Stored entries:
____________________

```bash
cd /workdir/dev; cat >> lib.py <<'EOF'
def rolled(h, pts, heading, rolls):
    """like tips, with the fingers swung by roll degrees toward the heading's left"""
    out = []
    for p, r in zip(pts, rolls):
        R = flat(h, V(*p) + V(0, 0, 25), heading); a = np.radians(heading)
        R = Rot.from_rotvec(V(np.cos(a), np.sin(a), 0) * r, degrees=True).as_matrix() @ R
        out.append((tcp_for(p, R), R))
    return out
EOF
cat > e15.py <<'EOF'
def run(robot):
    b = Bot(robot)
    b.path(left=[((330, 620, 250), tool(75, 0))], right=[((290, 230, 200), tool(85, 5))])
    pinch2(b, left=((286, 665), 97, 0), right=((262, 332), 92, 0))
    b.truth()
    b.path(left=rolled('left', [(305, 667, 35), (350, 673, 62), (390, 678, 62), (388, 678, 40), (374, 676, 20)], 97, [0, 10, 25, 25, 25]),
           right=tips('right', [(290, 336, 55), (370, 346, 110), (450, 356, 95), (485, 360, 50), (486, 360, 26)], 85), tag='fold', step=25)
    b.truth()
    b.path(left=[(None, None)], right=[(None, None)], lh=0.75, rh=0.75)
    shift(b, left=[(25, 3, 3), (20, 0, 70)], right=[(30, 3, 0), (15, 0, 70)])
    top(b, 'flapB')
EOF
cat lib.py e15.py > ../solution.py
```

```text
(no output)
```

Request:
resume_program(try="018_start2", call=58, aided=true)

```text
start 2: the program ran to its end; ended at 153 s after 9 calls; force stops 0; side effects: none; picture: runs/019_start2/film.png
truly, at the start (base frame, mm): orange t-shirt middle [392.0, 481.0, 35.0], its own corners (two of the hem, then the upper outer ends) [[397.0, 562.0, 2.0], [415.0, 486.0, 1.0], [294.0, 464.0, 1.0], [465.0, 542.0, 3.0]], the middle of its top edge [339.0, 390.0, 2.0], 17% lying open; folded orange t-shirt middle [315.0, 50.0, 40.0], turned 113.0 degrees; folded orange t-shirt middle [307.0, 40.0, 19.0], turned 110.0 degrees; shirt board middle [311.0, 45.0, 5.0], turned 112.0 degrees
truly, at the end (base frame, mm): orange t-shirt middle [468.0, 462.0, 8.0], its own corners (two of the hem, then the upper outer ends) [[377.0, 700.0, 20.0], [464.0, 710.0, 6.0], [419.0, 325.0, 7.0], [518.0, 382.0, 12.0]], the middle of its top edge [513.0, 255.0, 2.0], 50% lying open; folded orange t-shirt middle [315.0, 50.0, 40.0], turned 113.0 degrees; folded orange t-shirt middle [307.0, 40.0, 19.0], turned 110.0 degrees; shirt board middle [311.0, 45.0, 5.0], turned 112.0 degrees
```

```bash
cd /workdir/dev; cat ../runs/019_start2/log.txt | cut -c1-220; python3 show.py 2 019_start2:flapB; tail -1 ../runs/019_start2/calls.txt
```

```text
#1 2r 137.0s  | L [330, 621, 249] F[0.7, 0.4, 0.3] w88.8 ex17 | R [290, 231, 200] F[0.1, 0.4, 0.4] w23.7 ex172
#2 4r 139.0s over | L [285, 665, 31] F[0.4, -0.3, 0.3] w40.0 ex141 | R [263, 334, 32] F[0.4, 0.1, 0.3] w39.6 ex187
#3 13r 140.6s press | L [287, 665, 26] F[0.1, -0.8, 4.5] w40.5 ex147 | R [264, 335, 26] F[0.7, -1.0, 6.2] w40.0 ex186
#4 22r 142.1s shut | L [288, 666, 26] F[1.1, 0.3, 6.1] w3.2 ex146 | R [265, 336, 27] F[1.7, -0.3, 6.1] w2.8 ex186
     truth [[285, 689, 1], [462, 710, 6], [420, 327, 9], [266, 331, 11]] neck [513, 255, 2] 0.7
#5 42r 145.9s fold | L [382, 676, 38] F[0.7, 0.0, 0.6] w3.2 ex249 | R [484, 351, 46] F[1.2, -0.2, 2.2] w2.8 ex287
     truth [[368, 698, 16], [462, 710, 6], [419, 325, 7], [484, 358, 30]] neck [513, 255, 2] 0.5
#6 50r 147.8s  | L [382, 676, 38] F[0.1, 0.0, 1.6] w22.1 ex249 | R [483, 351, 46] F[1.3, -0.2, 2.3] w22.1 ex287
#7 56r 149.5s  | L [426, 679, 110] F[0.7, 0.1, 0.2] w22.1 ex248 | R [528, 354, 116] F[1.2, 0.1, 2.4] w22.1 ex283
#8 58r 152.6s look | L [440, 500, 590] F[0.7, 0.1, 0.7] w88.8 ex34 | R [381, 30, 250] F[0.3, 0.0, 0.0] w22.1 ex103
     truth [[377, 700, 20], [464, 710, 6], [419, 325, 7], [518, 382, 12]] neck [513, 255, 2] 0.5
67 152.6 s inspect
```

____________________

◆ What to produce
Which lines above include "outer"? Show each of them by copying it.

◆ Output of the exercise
truly, at the start (base frame, mm): orange t-shirt middle [392.0, 481.0, 35.0], its own corners (two of the hem, then the upper outer ends) [[397.0, 562.0, 2.0], [415.0, 486.0, 1.0], [294.0, 464.0, 1.0], [465.0, 542.0, 3.0]], the middle of its top edge [339.0, 390.0, 2.0], 17% lying open; folded orange t-shirt middle [315.0, 50.0, 40.0], turned 113.0 degrees; folded orange t-shirt middle [307.0, 40.0, 19.0], turned 110.0 degrees; shirt board middle [311.0, 45.0, 5.0], turned 112.0 degrees
truly, at the end (base frame, mm): orange t-shirt middle [468.0, 462.0, 8.0], its own corners (two of the hem, then the upper outer ends) [[377.0, 700.0, 20.0], [464.0, 710.0, 6.0], [419.0, 325.0, 7.0], [518.0, 382.0, 12.0]], the middle of its top edge [513.0, 255.0, 2.0], 50% lying open; folded orange t-shirt middle [315.0, 50.0, 40.0], turned 113.0 degrees; folded orange t-shirt middle [307.0, 40.0, 19.0], turned 110.0 degrees; shirt board middle [311.0, 45.0, 5.0], turned 112.0 degrees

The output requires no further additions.